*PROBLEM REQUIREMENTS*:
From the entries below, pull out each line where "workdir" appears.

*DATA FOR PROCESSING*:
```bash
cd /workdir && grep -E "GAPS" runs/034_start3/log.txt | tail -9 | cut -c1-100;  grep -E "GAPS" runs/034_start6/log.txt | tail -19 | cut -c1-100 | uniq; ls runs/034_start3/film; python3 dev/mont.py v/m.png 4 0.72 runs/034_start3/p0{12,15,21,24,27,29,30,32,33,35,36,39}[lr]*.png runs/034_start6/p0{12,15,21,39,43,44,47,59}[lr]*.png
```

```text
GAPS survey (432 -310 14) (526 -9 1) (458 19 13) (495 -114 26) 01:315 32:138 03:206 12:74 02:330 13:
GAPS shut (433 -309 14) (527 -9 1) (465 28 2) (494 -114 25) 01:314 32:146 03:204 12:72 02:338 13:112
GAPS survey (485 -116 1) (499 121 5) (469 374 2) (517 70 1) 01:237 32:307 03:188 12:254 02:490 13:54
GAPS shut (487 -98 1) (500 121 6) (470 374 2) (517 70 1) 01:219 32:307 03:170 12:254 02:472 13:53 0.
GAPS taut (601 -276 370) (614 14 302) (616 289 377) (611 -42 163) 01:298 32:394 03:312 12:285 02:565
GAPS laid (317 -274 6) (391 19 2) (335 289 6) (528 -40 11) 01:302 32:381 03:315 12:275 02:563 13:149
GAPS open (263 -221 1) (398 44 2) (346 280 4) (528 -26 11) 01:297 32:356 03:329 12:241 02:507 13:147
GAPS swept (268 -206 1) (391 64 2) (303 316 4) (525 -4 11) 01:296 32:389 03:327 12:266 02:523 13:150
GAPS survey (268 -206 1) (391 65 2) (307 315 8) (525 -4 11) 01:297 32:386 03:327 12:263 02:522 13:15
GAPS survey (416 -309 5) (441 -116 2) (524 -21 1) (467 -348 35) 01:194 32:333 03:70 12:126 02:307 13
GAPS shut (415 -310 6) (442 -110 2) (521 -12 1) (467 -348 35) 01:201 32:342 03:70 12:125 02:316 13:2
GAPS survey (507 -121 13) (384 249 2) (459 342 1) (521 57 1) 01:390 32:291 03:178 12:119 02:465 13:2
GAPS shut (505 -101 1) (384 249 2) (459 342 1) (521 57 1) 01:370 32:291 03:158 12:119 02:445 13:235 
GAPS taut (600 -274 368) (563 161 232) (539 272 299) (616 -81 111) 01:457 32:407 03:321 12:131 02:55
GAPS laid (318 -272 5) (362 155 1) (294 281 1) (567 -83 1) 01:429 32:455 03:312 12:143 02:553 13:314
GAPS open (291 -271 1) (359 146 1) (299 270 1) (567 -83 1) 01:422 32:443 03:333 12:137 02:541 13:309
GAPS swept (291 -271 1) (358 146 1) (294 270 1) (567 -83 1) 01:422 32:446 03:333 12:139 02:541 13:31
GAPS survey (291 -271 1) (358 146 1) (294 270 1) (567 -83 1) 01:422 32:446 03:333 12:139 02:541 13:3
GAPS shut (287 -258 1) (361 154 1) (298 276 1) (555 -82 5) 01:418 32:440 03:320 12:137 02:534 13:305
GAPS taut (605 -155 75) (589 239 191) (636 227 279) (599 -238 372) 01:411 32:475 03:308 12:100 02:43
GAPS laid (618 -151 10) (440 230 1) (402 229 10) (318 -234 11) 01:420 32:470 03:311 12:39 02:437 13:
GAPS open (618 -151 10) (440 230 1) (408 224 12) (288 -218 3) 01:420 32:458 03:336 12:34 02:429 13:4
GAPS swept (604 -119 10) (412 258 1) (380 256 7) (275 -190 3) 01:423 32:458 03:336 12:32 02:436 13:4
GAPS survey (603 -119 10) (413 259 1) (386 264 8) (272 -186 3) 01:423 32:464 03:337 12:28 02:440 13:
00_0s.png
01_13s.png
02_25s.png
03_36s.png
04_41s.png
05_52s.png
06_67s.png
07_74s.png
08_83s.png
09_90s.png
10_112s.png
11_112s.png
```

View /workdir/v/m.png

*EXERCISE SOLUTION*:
cd /workdir && grep -E "GAPS" runs/034_start3/log.txt | tail -9 | cut -c1-100;  grep -E "GAPS" runs/034_start6/log.txt | tail -19 | cut -c1-100 | uniq; ls runs/034_start3/film; python3 dev/mont.py v/m.png 4 0.72 runs/034_start3/p0{12,15,21,24,27,29,30,32,33,35,36,39}[lr]*.png runs/034_start6/p0{12,15,21,39,43,44,47,59}[lr]*.png
View /workdir/v/m.png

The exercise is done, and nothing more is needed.